Very interesting discussion.
The debate here seems to be around the very thing I was asking about.
It calls into question the very concept of "natural rights" as a useful construct and focuses on where rights come from.
It seems very clear to me, that people need to establish where they think rights come from as it really does test your allegiances.
If you think your rights come from God, then you view government with a very jaundiced eye.
If you think they come from the government...I am not sure how you view your benefactor. After all, they created them for you.
And how do you view people who are trying to take them away ?
You know... I was glib with you earlier, but this really is very frustrating, because it's not even a real debate. It's just a confusion, a category error. The 'inalienable rights' that Jefferson references are an entirely different sort of thing than the concept most people are referring to here when they discuss 'rights'. Most people, Rabbi and the rest who insist rights are state creations, are thinking of rights as those freedoms we designate for protection - and that protection certainly isn't 'inalienable'. As soon as there isn't a government around to provide the protection, it goes away. But the freedom itself is simply a by product of free will.
The key thing about the inalienable rights is that no one needs to do anything for you to have them - all they need to do is leave you alone. That's what makes them different than nonsense like the 'right to health care' or other imagined rights that require others to serve you. Again, inalienable doesn't mean 'sacrosanct' or 'off-limits' - it just means 'innate', essentially something that is an extrapolation of the ability to think for yourself.

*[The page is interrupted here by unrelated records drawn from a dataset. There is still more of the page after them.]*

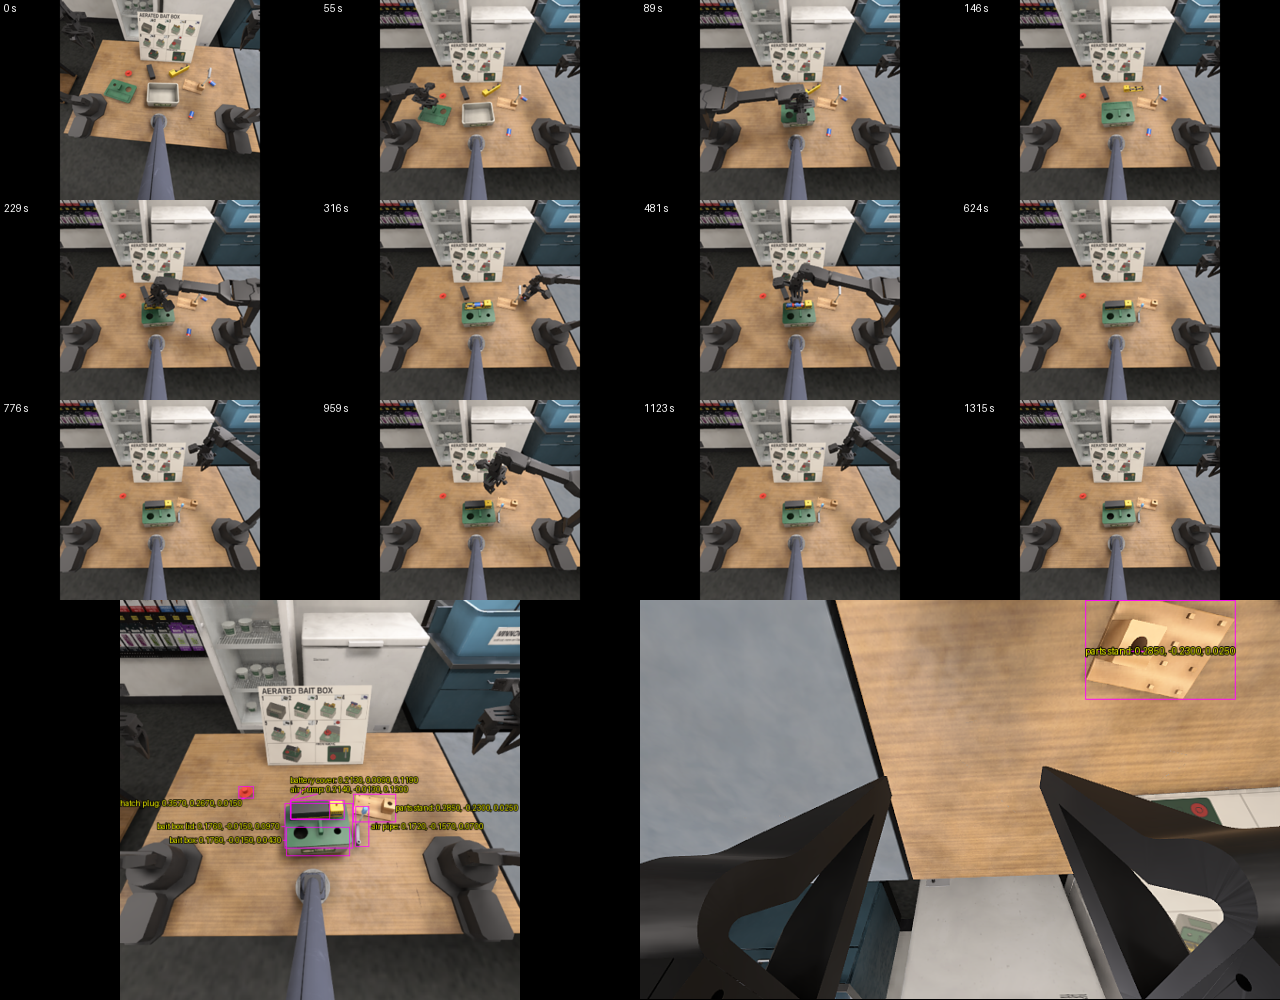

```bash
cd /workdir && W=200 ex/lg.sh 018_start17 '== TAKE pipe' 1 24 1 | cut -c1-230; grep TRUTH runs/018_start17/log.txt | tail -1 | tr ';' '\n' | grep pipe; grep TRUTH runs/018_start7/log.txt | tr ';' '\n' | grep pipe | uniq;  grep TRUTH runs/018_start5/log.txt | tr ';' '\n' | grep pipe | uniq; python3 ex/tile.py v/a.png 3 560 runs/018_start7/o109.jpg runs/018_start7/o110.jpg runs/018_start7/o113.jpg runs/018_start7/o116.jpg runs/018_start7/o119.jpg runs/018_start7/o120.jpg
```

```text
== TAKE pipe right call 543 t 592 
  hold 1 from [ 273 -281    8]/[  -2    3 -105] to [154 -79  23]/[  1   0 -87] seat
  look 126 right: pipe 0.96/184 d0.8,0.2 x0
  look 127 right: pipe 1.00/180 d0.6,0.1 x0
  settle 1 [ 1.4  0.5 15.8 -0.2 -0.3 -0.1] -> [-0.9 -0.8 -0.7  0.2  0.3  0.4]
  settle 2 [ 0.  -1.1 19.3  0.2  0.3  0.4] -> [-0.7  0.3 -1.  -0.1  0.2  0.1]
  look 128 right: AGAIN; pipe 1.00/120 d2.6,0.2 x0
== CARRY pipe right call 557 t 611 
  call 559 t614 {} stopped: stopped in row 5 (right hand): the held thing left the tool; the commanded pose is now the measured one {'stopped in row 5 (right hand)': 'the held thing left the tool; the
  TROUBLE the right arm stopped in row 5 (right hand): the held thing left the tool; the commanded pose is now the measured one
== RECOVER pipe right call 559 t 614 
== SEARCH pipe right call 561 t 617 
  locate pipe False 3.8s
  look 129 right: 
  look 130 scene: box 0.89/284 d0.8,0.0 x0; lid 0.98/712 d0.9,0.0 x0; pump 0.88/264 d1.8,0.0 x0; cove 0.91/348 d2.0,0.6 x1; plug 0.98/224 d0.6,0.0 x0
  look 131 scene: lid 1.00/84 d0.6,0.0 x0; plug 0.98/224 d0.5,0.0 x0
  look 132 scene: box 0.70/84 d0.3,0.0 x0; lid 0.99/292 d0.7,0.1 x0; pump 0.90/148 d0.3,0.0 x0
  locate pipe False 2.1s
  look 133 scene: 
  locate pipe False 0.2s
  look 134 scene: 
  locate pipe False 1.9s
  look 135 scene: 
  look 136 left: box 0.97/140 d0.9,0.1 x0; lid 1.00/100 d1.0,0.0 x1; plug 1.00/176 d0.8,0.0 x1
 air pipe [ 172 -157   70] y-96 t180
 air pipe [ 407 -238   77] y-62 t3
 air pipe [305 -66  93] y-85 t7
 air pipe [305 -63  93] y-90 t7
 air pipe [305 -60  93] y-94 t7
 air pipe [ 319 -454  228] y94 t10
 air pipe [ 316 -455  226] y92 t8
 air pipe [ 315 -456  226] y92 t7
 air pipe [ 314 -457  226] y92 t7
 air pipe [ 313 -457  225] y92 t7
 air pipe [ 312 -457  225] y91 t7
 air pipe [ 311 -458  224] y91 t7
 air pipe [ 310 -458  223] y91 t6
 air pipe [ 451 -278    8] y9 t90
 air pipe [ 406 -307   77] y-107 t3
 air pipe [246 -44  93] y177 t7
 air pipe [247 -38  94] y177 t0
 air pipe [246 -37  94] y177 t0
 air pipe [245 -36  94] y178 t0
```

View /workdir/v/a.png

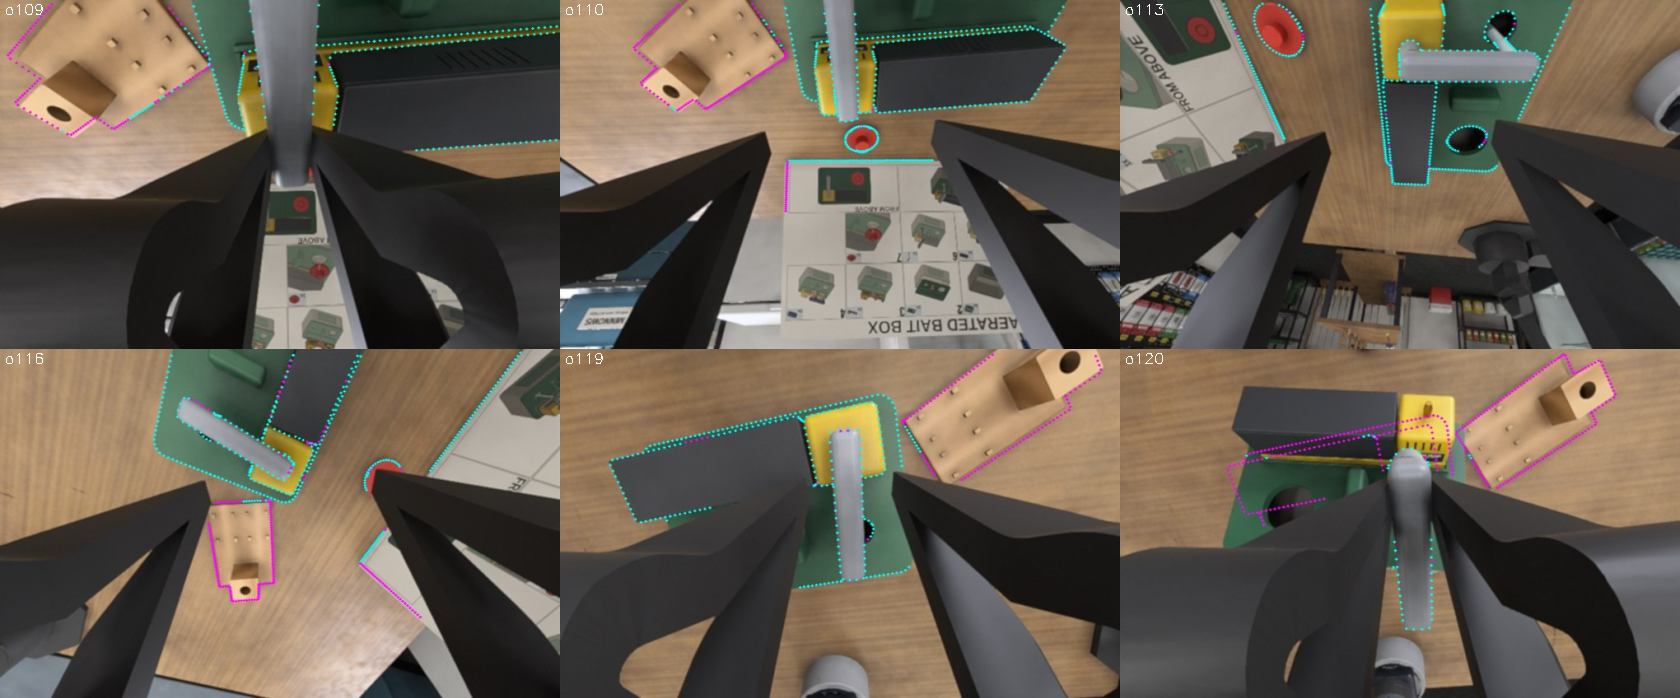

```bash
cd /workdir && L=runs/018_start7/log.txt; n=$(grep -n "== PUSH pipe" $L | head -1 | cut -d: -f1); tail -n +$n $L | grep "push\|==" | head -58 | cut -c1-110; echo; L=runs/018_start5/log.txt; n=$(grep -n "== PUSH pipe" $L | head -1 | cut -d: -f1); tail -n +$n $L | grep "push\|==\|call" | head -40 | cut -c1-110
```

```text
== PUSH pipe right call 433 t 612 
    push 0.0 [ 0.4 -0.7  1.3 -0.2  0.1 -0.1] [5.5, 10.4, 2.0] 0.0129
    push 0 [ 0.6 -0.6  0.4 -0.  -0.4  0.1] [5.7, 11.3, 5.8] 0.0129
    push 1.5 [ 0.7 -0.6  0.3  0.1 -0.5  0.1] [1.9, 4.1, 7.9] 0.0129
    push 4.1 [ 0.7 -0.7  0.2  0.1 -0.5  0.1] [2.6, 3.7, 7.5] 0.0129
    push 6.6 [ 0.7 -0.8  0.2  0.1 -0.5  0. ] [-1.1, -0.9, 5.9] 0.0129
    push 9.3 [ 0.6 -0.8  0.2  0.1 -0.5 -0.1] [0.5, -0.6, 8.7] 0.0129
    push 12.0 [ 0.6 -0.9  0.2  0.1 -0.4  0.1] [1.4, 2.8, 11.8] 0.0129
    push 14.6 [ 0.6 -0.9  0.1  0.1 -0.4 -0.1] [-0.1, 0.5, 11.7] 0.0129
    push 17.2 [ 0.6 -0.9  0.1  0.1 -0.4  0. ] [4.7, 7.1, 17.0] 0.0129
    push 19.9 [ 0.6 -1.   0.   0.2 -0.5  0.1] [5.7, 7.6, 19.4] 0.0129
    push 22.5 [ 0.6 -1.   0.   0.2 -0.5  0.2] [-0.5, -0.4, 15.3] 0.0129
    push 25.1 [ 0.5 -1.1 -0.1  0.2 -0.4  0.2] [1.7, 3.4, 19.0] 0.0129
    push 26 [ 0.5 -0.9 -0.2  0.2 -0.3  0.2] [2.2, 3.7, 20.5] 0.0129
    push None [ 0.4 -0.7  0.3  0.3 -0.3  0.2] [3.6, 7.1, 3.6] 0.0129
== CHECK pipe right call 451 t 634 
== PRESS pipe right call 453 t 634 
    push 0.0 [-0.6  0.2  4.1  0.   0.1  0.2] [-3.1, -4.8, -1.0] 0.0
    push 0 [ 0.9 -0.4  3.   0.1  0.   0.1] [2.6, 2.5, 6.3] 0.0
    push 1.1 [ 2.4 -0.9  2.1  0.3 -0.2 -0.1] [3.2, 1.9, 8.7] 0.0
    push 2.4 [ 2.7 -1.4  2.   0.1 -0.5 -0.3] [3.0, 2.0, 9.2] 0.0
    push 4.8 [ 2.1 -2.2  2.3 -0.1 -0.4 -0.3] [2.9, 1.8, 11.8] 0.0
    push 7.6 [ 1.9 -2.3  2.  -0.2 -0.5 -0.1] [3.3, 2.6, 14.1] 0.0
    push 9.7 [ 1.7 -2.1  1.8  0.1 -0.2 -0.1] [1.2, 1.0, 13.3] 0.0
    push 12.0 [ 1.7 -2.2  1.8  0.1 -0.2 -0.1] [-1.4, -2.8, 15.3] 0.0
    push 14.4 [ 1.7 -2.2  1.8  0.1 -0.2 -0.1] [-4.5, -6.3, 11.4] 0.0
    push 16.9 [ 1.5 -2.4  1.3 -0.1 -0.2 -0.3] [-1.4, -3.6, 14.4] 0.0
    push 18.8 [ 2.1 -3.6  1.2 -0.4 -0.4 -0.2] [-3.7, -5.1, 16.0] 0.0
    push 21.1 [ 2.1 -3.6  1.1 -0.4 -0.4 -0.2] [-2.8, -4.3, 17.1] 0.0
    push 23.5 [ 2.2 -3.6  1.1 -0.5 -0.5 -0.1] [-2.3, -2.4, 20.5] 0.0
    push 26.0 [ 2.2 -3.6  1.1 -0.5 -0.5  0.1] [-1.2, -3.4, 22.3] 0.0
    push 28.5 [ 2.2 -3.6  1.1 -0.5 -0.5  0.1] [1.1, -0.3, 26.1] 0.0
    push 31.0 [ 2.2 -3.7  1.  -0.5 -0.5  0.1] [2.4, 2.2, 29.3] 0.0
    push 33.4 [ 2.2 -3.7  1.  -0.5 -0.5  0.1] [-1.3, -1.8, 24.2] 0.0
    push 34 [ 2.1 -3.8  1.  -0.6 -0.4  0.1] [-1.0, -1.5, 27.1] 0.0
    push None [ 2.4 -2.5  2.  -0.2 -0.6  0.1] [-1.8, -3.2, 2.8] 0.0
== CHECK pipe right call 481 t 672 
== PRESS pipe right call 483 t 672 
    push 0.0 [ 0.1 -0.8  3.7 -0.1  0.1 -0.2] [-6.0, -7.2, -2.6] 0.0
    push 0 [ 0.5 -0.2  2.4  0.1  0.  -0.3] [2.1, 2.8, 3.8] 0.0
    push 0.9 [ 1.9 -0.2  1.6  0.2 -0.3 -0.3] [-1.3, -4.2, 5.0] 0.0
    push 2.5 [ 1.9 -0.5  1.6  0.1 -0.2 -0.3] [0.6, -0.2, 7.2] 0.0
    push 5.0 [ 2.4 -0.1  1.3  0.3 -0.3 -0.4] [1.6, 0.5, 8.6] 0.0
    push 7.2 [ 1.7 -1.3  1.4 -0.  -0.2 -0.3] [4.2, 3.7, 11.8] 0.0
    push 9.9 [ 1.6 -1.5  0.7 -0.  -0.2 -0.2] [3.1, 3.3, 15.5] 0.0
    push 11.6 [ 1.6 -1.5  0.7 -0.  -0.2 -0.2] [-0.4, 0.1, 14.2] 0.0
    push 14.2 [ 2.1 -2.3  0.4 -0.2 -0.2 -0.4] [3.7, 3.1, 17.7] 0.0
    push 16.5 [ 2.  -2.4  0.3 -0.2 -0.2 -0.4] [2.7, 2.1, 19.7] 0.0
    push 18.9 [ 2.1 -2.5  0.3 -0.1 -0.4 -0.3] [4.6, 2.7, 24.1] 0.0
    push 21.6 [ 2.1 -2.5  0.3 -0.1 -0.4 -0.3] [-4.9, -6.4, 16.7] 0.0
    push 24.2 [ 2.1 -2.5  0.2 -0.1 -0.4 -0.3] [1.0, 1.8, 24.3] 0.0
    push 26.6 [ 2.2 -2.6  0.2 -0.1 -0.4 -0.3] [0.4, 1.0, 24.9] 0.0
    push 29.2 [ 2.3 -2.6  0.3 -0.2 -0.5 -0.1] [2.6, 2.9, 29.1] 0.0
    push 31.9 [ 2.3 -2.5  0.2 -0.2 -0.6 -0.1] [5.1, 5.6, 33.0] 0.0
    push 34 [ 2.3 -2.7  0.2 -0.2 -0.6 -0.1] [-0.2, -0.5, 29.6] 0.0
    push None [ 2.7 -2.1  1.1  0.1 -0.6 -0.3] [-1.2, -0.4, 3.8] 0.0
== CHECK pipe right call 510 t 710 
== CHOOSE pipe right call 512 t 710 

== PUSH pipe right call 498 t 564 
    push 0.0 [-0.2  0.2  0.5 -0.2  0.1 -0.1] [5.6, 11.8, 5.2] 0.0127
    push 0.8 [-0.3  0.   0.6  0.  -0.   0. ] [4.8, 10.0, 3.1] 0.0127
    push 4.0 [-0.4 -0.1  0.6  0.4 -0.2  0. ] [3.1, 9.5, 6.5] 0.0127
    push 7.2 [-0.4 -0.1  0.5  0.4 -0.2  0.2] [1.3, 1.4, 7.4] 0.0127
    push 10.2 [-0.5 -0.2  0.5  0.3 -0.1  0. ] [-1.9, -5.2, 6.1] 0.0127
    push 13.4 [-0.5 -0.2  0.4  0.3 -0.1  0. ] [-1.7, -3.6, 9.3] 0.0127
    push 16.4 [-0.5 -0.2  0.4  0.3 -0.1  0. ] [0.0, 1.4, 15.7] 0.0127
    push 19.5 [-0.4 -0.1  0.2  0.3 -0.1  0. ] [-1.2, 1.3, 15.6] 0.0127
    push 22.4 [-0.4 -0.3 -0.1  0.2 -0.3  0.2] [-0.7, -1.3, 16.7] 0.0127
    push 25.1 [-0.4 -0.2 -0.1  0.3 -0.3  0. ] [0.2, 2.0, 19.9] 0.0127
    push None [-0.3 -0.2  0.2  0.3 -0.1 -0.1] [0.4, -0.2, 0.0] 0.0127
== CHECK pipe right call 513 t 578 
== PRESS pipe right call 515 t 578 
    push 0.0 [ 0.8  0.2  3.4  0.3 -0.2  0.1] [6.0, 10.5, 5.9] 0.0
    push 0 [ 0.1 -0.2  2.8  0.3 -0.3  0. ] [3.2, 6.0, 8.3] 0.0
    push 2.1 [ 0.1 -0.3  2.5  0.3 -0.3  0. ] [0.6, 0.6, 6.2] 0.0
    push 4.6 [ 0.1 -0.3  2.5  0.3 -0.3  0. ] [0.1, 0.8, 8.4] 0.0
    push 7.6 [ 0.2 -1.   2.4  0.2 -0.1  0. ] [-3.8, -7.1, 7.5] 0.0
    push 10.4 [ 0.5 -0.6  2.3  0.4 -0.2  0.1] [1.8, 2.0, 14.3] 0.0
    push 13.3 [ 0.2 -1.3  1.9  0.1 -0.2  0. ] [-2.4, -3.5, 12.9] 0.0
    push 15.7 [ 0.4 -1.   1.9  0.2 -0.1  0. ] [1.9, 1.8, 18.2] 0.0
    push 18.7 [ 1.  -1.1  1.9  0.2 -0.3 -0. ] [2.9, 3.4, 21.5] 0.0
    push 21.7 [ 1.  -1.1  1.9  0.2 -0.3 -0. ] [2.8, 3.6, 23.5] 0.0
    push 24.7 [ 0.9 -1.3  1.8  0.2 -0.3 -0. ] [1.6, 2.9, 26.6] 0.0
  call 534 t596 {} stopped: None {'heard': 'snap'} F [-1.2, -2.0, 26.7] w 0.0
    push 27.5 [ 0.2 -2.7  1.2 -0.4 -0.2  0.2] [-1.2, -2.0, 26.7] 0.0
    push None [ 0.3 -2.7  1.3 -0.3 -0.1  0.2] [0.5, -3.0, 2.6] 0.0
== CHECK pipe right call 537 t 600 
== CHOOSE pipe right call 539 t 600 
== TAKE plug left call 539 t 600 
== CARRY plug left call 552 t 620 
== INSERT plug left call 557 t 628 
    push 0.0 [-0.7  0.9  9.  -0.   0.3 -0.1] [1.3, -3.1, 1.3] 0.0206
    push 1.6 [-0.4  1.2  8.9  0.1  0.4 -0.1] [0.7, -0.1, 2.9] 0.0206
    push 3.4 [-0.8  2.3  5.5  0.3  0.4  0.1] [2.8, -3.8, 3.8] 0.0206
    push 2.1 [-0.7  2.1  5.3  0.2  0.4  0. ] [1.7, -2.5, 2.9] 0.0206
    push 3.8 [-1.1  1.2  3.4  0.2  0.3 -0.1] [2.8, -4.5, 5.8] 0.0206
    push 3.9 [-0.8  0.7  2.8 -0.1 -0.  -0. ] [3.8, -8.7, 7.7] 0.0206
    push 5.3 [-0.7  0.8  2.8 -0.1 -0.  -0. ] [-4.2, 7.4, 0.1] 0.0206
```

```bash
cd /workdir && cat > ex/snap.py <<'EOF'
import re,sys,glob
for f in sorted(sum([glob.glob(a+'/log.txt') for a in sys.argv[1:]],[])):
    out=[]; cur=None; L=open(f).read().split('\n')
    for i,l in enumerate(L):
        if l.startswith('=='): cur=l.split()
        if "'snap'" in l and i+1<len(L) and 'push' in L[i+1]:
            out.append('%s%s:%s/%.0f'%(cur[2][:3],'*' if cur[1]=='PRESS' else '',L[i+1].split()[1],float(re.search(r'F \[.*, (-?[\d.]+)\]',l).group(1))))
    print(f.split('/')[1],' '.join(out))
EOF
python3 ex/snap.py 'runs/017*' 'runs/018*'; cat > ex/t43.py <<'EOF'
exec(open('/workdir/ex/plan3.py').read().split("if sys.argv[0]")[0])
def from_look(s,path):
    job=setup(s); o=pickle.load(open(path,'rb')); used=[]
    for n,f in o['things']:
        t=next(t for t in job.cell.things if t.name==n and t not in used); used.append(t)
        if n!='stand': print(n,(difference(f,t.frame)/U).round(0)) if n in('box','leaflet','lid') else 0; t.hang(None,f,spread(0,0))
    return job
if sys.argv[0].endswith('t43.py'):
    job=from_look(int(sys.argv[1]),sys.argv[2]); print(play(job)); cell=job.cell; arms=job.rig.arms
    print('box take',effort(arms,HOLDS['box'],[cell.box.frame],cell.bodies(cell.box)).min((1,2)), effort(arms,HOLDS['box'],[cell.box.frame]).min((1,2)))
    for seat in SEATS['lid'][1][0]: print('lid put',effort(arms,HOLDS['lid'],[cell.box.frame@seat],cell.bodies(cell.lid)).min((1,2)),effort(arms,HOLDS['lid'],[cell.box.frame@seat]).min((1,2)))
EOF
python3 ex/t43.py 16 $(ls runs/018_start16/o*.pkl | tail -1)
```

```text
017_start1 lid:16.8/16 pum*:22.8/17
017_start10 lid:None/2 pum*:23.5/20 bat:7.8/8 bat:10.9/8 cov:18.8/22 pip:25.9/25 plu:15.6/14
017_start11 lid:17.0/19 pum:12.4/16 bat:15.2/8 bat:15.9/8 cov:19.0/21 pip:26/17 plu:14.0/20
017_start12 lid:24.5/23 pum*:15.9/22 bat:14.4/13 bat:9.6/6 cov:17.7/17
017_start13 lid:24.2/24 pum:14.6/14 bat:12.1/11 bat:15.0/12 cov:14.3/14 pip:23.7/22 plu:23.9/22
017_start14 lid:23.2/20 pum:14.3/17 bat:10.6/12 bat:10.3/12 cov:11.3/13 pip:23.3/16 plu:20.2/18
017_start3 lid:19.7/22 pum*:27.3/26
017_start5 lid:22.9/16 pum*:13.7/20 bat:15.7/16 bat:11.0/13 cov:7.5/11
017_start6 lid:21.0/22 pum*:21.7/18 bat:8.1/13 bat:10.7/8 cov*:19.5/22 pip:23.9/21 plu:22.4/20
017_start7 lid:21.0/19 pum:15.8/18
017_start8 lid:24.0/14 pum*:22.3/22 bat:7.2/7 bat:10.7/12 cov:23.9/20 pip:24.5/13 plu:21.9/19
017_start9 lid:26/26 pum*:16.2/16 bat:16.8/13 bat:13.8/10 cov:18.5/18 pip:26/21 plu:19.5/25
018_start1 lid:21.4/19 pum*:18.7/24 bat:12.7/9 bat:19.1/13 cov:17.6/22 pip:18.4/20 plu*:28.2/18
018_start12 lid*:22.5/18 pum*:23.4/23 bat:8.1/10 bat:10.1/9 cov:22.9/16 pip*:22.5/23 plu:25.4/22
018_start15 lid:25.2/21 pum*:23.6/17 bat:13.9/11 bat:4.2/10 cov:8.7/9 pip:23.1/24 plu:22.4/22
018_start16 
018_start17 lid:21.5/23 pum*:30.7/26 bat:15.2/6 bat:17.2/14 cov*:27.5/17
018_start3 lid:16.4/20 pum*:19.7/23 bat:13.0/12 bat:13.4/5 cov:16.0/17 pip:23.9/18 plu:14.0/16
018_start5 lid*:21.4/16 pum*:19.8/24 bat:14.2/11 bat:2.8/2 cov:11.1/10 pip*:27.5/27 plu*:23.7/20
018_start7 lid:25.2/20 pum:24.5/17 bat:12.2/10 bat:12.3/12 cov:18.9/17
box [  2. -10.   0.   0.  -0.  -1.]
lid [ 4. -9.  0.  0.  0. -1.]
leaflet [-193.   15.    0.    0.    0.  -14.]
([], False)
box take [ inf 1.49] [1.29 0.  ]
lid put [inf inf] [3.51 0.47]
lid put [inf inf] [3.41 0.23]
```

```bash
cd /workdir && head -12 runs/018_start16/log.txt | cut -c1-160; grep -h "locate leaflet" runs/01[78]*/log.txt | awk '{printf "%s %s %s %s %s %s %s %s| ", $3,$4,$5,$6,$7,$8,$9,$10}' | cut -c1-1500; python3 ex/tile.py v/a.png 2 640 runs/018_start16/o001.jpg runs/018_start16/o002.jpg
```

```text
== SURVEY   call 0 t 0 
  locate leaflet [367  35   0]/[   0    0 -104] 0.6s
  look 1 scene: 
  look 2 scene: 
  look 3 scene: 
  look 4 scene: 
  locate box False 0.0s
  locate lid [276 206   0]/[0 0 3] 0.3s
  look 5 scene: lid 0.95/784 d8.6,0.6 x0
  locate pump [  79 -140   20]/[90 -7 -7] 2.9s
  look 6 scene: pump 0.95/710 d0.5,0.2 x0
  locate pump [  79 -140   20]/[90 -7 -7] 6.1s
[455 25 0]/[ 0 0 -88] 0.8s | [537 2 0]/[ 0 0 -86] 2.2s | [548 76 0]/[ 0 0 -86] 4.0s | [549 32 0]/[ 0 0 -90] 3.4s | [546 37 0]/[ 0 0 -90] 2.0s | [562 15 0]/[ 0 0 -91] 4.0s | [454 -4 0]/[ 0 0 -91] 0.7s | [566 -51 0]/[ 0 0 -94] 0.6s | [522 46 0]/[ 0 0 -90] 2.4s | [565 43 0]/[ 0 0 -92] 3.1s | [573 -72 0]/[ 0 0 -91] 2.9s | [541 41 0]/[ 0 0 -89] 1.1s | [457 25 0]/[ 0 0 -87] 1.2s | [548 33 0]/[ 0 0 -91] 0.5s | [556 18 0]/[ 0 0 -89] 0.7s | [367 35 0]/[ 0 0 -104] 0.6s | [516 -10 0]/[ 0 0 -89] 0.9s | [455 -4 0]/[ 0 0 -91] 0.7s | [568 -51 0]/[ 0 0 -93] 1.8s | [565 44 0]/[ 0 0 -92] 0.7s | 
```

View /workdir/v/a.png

I understand your frustration as it seems most disagreement is generally at the level of "definitions". Your comments above have helped me to better narrow what you are referencing. I can see an extension of that thought spilling over into what many others are pointing at.
The problem is that even within the libertarian/conservative camp such differences exist.
As an example, the "right" to the pursuit of happiness is something I find difficult to envision as being inalienable.
On the one hand I think of Steven Covey's description of Victor Frankle's experience in the death camps. Frankle found he could chose to not be pulled down by his experiences. In Covey's words Frankle had more liberty while he did not have freedom. So, in a sense he had that inalienable right to pursue happiness within his circumstances.
However, that is really a stretch to me. He was still in a frigging Nazi death camp.
dblack asserts there are some kind of rights that people have, even while they are being deprived of them. That runs into what I claimed earlier: that no one can distinguish any difference between rights that are denied and rights that don't exist.